From a business management perspective, an operator’s drilling program may be planned for implementation over a period of years, as part of an operator’s financial investment in that reserve, anticipated production levels, and the price of oil in the market. When the price of oil is greater, operators are more likely to accelerate their drilling program. When the price of oil is depressed for a long period of time, operators may delay drilling, since the anticipated production volumes may not offset the costs of drilling. Per CalGEM regulations, if a well is not drilled and brought online within 24 months of permit approval, the permit is cancelled.

Consumer Watchdog ignores the fact that the number of well abandonments is outpacing the permits for new wells, leading to a net reduction in the number of wells.

Consumer Watchdog would like to paint a picture of rampant “permit approving” leading to an oversupply of oil wells in the state. However, their press release ignores that the number of oil wells plugged and abandoned during this same timeframe has far exceeded the number of new well permits. Even assuming all the new well permits actually lead to drilling new wells, there is still a substantial net decrease in the number of oil wells in the state because of an explicit state policy to reduce the number of idle wells. Over the last five years, more wells are plugged and abandoned each year than are installed. Furthermore, the number of permits issued for plugging and abandoning wells in 2018 was 143% higher than the number approved in 2017 and has continued to increase in 2019 and 2020. Figure 1 below provides a comparison of the breakdown of permits approved by DOGGR/CalGEM 2016 to date (note that 2020 data is January 1 through August 28). The number of permits for plugging and abandoning wells in 2020 is on track to reach nearly 4,000 wells, assuming the pace of permitting continues at the same rate for the last four months of the year as it has the first eight.

Well Permits Approved by CalGEM by Type and Year (2016-2020)

This increase in plugging and abandonment is a result of the new Idle Well Regulations promulgated by the Department of Conservation in April 2019 in direct response to Governor Newsom’s concerns regarding potential state liability for orphan wells.

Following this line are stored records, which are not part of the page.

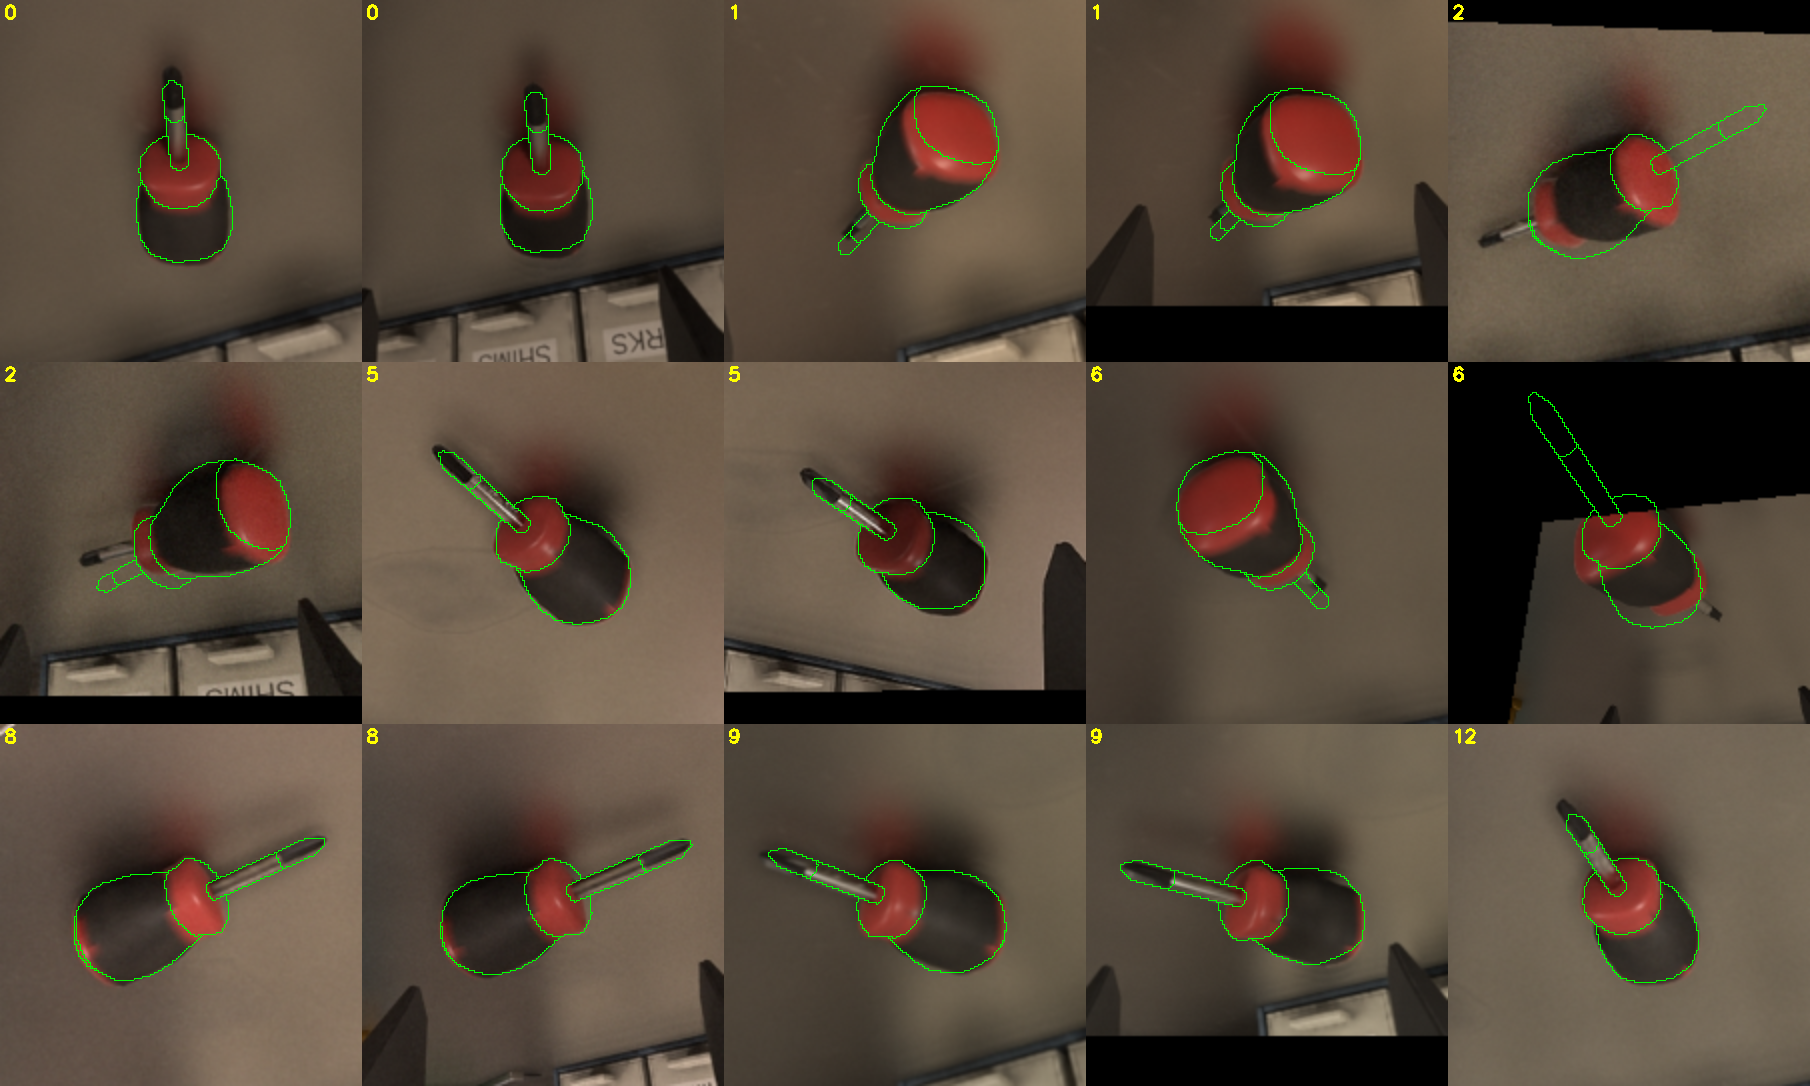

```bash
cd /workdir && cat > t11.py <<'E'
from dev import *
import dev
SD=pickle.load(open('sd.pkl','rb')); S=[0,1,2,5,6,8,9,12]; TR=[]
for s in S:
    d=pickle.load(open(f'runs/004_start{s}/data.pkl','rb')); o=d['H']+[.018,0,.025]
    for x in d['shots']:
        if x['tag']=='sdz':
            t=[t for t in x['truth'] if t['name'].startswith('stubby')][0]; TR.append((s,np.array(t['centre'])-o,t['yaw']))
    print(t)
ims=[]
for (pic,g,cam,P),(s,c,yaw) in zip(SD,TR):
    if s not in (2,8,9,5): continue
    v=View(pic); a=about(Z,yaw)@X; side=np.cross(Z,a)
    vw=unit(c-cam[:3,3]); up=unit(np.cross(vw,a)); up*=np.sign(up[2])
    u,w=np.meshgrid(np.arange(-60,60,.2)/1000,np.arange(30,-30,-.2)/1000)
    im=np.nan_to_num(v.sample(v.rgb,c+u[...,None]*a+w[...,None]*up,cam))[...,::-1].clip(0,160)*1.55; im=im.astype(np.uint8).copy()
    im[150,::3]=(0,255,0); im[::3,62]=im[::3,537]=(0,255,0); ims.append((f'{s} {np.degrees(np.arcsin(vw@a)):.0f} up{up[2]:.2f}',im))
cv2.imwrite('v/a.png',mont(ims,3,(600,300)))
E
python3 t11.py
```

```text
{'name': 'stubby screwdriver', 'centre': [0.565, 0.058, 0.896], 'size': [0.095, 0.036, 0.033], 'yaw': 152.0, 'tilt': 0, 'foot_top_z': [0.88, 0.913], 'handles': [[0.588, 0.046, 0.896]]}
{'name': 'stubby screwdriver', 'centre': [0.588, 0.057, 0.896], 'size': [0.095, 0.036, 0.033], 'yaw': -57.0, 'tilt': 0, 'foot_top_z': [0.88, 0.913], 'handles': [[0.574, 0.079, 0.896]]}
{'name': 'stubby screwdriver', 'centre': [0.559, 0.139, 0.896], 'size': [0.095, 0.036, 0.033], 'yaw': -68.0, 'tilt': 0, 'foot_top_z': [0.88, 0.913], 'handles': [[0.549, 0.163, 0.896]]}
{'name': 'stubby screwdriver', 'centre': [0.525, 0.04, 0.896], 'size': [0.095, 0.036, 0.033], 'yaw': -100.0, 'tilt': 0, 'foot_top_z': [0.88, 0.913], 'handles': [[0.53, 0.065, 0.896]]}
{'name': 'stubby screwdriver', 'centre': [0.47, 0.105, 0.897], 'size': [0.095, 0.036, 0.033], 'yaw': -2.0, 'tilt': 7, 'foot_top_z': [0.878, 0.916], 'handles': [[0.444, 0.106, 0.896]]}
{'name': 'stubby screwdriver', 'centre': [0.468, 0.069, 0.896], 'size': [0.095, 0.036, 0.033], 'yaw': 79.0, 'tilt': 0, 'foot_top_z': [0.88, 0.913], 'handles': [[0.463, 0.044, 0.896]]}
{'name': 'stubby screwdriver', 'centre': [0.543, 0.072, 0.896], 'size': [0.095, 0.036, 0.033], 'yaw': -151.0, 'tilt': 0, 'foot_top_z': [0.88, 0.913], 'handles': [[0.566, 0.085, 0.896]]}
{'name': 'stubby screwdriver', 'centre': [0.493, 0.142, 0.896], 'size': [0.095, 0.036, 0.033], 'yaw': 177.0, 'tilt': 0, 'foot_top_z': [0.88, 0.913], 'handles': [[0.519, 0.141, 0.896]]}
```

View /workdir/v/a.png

False Claim #2: Operators Are Using Permit Applications to Attract Investors During a Financial Crisis

Drilling programs are long-term financial investments that rely on assumptions of market environment, and estimated timeframes for other necessary regulatory approvals, such as Well Stimulation (WST) permits, environmental review (e.g., CEQA), and injection (UIC) permits. When the market changes or regulatory approvals are delayed, operators have to adjust plans and may drill fewer new production wells than were permitted or rescind applications altogether.

The assumption that an operator would file for an WST permit just to attract investors – and ignore the economic realities driving the cost of oil and regulation – is simply absurd.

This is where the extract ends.